Peter Scazzero learned the hard way: you can't be spiritually mature while remaining emotionally immature. Even though he was the pastor of a growing church, he did what most people do—avoid conflict in the name of Christianity; ignore his anger, sadness, and fear; use God to run from God; and live without boundaries.

Eventually God awakened him to a biblical integration of emotional health and the spiritual practice of slowing down and quieting your life for to experience a firsthand relationship with Jesus. It created nothing short of a spiritual revolution in Scazzero, in his church, and now in thousands of other churches.

In this updated edition, Scazzero shares new stories and principles as he outlines his journey and the signs of emotionally unhealthy spirituality. Then he provides seven biblical, reality-tested steps to become emotionally mature:

  • Become your authentic self
  • Break the power of the past
  • Let go of power and control
  • Surrender to your limits
  • Stop to breathe by practicing rest and Sabbath
  • Learn new skills to love well
  • Love Christ above all else

Plus, check out the full line of Emotionally Healthy Spirituality books dedicated to many different key areas of life. Workbooks, study guides, curriculum, and Spanish editions are also available.


Product Details

ISBN-13: 9780310348498
Publisher: Zondervan
Publication date: 04/25/2017
Edition description: Updated
Pages: 240
Sales rank: 28,326
Product dimensions: 5.40(w) x 8.40(h) x 0.90(d)

About the Author

Peter Scazzero, along with his wife, Geri, founded Emotionally Healthy Discipleship, a groundbreaking ministry that moves the church forward by slowing the church down, in order to multiply deeply changed leaders and disciples. This journey began when Pete founded New Life Fellowship Church in Queens, New York, a large, multiracial church with more than seventy-three countries represented—where he served as senior pastor for twenty-six years.

Pete hosts the top ranked Emotionally Healthy Leader podcast and is the author of a number of bestselling books, including Emotionally Healthy Spirituality, The Emotionally Healthy Leader, and Emotionally Healthy Discipleship. He is also the author of The Emotionally Healthy Discipleship Course (Parts 1 and 2), which has transformed tens of thousands of lives around the world.

For more information, visit emotionallyhealthy.org or connect with Pete on Twitter, Facebook, or Instagram at @petescazzero.

Read an Excerpt

Emotionally Healthy Spirituality

Unleash A Revolution In Your Life In Christ


By Peter Scazzero

ZONDERVAN

Copyright © 2006 Peter Scazzero
All rights reserved.
ISBN: 978-0-310-34246-5



CHAPTER 1

Recognizing Tip-of-the-Iceberg Spirituality

Something Is Desperately Wrong


Christian spirituality, without an integration of emotional health, can be deadly—to yourself, your relationship with God, and the people around you. I know. Having lived half my adult life this way, I have more personal illustrations than I care to recount.

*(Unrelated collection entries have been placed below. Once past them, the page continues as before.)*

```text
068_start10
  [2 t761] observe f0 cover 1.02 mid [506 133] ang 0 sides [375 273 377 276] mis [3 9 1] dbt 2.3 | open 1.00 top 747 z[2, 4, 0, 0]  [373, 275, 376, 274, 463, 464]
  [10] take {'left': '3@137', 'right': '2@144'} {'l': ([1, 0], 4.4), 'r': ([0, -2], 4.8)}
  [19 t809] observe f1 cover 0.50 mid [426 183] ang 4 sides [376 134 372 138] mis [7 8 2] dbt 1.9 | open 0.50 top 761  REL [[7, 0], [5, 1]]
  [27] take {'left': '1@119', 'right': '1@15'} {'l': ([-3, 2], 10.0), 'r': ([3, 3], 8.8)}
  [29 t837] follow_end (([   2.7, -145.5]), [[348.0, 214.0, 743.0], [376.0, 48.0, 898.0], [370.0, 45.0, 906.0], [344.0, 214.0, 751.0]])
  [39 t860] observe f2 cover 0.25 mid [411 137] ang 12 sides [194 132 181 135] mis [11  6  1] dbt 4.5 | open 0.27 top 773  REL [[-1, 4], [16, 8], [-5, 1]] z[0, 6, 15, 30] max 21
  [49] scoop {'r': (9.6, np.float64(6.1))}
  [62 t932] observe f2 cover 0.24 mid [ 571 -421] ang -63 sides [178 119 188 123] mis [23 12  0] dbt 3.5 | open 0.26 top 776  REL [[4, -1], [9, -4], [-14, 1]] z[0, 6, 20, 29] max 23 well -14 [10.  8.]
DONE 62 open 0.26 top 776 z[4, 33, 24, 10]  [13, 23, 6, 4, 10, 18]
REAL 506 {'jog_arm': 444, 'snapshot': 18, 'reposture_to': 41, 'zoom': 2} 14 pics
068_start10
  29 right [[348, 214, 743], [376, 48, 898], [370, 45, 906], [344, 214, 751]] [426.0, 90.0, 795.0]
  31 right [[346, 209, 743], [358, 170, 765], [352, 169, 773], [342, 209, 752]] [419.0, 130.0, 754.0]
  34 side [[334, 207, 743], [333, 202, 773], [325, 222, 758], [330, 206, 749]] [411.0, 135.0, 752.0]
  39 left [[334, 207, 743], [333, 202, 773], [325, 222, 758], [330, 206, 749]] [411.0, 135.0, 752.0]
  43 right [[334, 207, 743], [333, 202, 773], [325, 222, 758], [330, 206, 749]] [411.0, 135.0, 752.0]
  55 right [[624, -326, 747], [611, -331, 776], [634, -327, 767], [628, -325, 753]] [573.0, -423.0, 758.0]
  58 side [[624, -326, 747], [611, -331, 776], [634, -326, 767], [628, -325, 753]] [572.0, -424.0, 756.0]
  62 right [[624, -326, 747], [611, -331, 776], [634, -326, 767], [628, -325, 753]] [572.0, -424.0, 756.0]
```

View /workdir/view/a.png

The following is one I wish I could forget.


Faith and the Pool

I met John and Susan while speaking at another church. They were excited and enthusiastic about visiting New Life Fellowship Church in Queens where I pastor. On a hot, humid July Sunday, they made the long, arduous drive from Connecticut, with all the predictable traffic, to sit through our three services. Between the second and third service John pulled me aside to let me know they hoped to get some time to talk with Geri and me.

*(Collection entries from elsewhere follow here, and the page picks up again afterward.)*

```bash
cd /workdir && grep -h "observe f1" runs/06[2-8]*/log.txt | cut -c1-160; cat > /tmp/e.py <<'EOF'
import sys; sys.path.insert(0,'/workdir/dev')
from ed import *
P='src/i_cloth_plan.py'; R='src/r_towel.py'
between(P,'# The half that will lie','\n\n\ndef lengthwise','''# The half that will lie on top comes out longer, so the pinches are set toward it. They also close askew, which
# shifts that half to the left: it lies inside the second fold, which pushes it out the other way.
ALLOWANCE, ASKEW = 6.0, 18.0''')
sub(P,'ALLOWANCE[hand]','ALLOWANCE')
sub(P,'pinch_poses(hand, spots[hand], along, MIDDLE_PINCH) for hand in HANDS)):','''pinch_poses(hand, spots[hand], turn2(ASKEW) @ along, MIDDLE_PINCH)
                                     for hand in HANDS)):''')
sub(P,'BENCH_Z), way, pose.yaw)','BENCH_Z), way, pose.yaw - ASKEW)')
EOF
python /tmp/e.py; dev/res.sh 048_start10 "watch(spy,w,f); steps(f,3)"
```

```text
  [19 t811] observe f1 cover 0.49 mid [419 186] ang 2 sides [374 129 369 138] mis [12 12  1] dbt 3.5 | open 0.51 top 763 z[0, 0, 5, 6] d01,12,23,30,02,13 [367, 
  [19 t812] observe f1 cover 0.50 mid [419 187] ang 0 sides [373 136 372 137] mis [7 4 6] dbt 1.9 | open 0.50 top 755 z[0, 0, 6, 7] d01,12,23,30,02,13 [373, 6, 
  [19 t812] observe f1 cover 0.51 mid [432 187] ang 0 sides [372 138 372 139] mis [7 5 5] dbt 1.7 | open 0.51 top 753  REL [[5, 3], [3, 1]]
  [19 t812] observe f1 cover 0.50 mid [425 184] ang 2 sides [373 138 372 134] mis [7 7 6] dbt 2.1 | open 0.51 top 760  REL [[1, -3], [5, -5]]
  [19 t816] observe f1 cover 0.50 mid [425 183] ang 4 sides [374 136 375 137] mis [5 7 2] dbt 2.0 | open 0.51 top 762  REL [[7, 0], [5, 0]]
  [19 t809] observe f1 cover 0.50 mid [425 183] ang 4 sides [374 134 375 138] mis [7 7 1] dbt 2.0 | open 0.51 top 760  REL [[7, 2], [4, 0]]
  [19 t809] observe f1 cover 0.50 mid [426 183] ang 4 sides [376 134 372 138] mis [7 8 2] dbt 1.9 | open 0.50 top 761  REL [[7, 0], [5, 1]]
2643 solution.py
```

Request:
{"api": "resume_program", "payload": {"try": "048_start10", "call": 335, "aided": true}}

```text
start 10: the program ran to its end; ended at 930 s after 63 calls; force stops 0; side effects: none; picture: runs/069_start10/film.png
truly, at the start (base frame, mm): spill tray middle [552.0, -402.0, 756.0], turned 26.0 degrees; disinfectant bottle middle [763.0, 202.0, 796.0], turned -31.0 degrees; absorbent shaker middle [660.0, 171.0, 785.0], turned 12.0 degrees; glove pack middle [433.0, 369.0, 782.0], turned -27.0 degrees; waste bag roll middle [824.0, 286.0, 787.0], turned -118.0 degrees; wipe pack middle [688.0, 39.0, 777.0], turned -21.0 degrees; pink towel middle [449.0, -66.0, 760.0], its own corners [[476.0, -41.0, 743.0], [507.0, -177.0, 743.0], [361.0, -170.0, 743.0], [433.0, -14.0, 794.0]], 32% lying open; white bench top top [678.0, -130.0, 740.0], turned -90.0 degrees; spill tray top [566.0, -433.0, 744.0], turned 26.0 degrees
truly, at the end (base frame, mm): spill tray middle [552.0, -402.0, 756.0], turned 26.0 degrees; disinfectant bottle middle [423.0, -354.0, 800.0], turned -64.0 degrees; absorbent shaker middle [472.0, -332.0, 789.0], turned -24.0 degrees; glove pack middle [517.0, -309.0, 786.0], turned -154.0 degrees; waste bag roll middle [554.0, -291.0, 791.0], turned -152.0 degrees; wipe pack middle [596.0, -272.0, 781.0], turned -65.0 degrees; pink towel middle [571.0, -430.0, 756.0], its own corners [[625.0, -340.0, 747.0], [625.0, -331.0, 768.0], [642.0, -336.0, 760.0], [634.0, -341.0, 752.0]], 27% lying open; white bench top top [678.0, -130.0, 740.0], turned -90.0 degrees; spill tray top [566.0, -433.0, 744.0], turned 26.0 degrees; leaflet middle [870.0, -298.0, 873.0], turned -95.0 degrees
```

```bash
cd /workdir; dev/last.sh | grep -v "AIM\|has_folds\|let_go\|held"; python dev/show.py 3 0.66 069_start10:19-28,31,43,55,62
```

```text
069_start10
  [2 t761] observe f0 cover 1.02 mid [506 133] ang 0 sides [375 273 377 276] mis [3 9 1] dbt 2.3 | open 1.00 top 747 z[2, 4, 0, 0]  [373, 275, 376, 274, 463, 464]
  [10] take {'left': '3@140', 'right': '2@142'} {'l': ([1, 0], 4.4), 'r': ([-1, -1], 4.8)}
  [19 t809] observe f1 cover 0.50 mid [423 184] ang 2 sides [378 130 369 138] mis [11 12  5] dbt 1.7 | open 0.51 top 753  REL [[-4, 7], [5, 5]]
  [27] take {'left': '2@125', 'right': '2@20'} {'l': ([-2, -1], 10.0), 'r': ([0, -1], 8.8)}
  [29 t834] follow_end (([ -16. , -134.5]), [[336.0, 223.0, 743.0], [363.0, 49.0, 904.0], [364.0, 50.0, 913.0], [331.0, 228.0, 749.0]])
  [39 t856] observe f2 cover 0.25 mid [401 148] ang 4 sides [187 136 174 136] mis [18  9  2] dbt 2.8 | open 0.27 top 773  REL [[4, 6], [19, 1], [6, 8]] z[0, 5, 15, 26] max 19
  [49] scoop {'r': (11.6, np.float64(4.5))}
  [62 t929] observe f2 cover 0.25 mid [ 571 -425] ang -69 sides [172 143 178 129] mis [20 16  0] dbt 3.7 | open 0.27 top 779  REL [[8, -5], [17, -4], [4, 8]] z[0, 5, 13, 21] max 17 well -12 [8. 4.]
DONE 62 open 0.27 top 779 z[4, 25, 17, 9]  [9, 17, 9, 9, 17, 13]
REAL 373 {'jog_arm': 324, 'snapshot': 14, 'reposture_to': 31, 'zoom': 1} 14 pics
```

I was exhausted. But my greater concern was what their pastor, a friend of mine, would think. What would they say to him if I simply sent them home? What might they say about me?

So I lied.

"Sure, I would love to have you for a late-afternoon lunch. I'm sure Geri would too!"

Geri, in her desire to be a "good pastor's wife," agreed to the lunch when I called, even though she, too, would have preferred to say no. John, Susan, and I arrived home about three o'clock in the afternoon. Within a few minutes, the four of us sat down to eat.

Then John began to talk ... and talk ... and talk.... Susan said nothing.

Geri and I would occasionally glance at each other. We felt we had to give him time. But how much?

John continued to talk ... and talk ... and talk....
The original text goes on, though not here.